Claim: Birds of Prey Deliberately Setting Wildfires

Black Kite (Milvus migrans)

Black Kite (Milvus migrans) – one of the species accused of setting fires. By Mayukhghose (Own work) [CC BY-SA 4.0], via Wikimedia Commons

So much for fire control – JoNova reports that raptors have been photographed congregating on the edge of large Australian bushfires, picking up burning sticks, and deliberately setting new spot fires in advance of the main blaze to flush out small mammals and other prey. This discovery potentially has profound implications for fire management in places like California.

Burn, Baby, Burn: Australian Birds Steal Fire to Smoke Out Prey

By Mindy Weisberger, Senior Writer | January 9, 2018 11:23am ET

Grassland fires that are deadly and devastating events for many kinds of wildlife are a boon to certain types of birds known as fire foragers. These opportunists prey on animals fleeing from a blaze, or scavenge the remains of creatures that succumbed to the flames and the smoke.

But in Australia, some fire-foraging birds are also fire starters.

Three species of raptors — predatory birds with sharp beaks and talons, and keen eyesight — are widely known not only for lurking on the fringes of fires but also for snatching up smoldering grasses or branches and using them to kindle fresh flames, to smoke out mammal and insect prey.

Scientists recently collected and evaluated reports from Aboriginal and nonindigenous people of these so-called firehawks — black kites (Milvus migrans), whistling kites (Haliastur sphenurus) and brown falcons (Falco berigora) — to better understand this unusual behavior, and to evaluate its implications for fire management in regions where the birds are active, the researchers wrote in a new study.

Aboriginal people in some parts of northern Australia referenced the fire-spreading actions of firehawks in sacred rituals and noted numerous sightings of the firehawks.

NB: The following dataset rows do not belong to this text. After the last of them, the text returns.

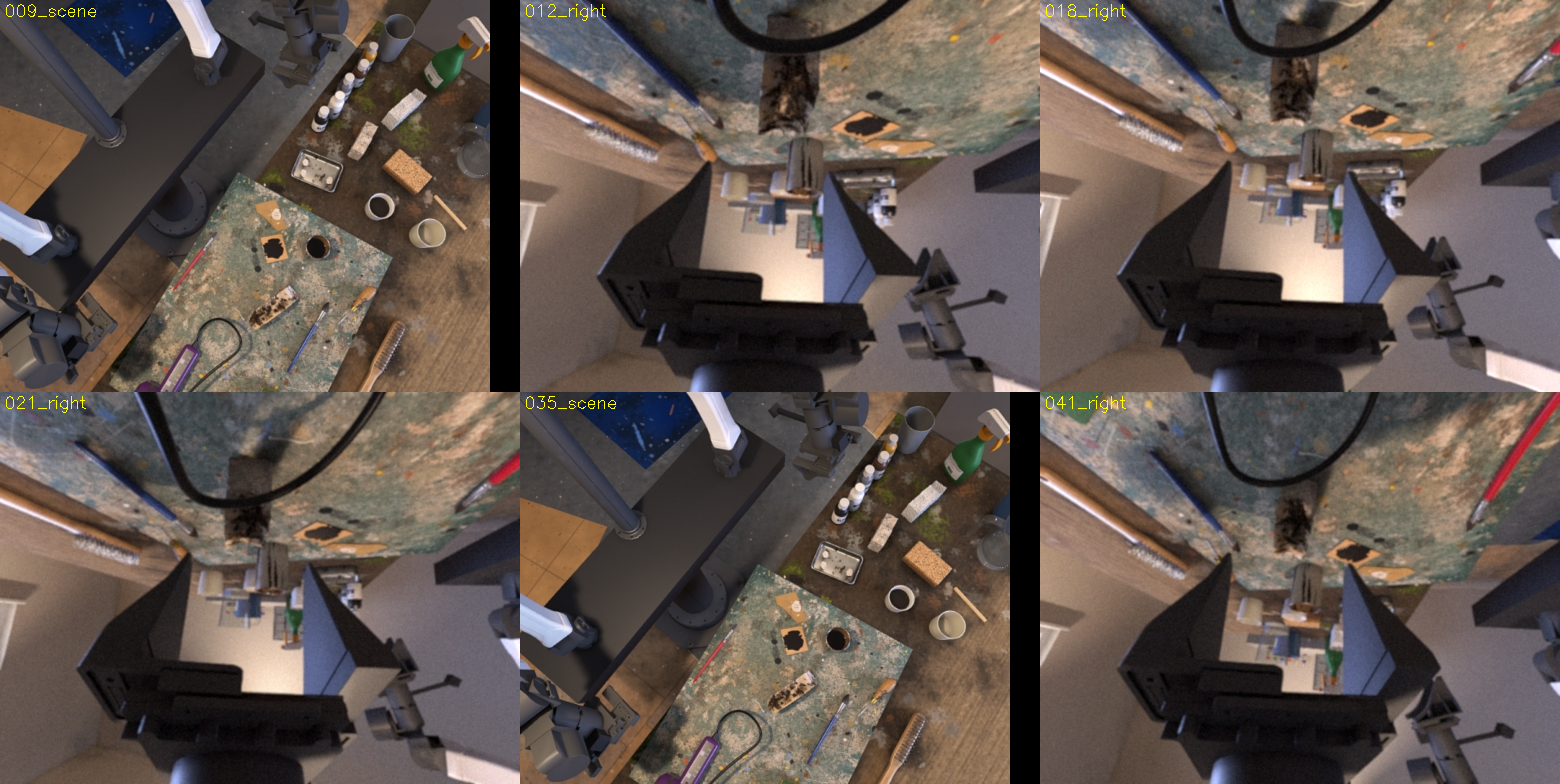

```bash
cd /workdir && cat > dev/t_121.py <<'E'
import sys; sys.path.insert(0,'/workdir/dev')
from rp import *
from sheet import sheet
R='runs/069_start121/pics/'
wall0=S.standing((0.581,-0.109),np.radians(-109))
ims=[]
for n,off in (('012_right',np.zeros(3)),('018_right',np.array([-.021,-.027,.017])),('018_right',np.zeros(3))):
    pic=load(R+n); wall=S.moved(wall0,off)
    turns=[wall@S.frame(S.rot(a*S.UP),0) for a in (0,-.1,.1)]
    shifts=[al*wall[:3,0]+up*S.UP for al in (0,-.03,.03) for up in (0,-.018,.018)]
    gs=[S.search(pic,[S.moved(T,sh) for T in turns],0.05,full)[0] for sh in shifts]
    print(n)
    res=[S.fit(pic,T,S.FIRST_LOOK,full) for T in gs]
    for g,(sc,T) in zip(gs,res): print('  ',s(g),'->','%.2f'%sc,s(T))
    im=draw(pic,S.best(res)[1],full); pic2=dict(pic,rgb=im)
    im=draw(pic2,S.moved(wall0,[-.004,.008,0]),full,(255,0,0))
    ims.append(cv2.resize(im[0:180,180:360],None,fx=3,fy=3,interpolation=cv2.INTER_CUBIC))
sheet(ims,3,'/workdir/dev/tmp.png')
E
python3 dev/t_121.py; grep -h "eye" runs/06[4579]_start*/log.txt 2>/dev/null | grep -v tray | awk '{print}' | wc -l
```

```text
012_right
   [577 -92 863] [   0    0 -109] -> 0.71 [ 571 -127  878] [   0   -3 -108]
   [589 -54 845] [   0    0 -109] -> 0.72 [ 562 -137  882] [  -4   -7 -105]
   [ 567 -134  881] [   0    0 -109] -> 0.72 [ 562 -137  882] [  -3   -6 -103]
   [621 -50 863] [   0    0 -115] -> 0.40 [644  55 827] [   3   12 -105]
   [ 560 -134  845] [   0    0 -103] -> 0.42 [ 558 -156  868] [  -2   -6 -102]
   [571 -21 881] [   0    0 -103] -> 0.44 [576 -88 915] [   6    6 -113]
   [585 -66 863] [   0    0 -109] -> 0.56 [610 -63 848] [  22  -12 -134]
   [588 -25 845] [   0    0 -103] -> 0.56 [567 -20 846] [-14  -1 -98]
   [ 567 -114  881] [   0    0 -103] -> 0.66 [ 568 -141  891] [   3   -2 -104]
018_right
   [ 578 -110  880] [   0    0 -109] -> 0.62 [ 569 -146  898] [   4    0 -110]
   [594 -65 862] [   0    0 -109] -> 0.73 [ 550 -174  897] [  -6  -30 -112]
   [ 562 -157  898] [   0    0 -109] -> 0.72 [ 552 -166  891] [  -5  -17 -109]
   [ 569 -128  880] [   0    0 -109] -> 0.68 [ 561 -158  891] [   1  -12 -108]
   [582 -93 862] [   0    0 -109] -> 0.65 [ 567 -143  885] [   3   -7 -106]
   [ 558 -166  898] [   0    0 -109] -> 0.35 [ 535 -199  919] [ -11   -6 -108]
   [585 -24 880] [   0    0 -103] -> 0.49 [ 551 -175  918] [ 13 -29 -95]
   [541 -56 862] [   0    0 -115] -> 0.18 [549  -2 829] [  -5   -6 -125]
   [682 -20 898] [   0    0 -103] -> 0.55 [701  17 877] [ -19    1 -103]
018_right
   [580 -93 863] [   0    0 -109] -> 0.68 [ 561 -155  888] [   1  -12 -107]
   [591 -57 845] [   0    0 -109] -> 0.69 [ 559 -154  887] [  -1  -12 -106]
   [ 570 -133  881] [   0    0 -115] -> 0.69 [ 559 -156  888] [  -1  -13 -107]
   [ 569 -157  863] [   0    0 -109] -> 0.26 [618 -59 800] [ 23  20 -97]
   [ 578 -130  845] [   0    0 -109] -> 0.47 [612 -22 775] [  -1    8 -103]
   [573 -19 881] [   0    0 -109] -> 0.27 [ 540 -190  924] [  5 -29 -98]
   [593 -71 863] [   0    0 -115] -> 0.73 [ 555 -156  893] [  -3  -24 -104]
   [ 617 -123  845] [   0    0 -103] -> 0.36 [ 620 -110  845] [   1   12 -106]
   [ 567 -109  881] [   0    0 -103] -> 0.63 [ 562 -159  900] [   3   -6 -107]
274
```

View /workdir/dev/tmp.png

In total, the study authors identified 12 Aboriginal groups in which people described firsthand sightings of raptors deliberately setting new fires with smoldering brands salvaged from existing fires, acting on their own and cooperating with other birds.

Read more (contains photographs).

The abstract of the referenced study;

Intentional Fire-Spreading by “Firehawk” Raptors in Northern Australia

Mark Bonta, Robert Gosford, Dick Eussen, Nathan Ferguson, Erana Loveless, and Maxwell Witwer

We document Indigenous Ecological Knowledge and non-Indigenous observations of intentional fire-spreading by the fire-foraging raptors Black Kite (Milvus migrans), Whistling Kite (Haliastur sphenurus), and Brown Falcon (Falco berigora) in tropical Australian savannas. Observers report both solo and cooperative attempts, often successful, to spread wildfires intentionally via single-occasion or repeated transport of burning sticks in talons or beaks. This behavior, often represented in sacred ceremonies, is widely known to local people in the Northern Territory, where we carried out ethno-ornithological research from 2011 to 2017; it was also reported to us from Western Australia and Queensland. Though Aboriginal rangers and others who deal with bushfires take into account the risks posed by raptors that cause controlled burns to jump across firebreaks, official skepticism about the reality of avian fire-spreading hampers effective planning for landscape management and restoration. Via ethno-ornithological workshops and controlled field experiments with land managers, our collaborative research aims to situate fire-spreading as an important factor in fire management and fire ecology. In a broader sense, better understanding of avian fire-spreading, both in Australia and, potentially, elsewhere, can contribute to theories about the evolution of tropical savannas and the origins of human fire use.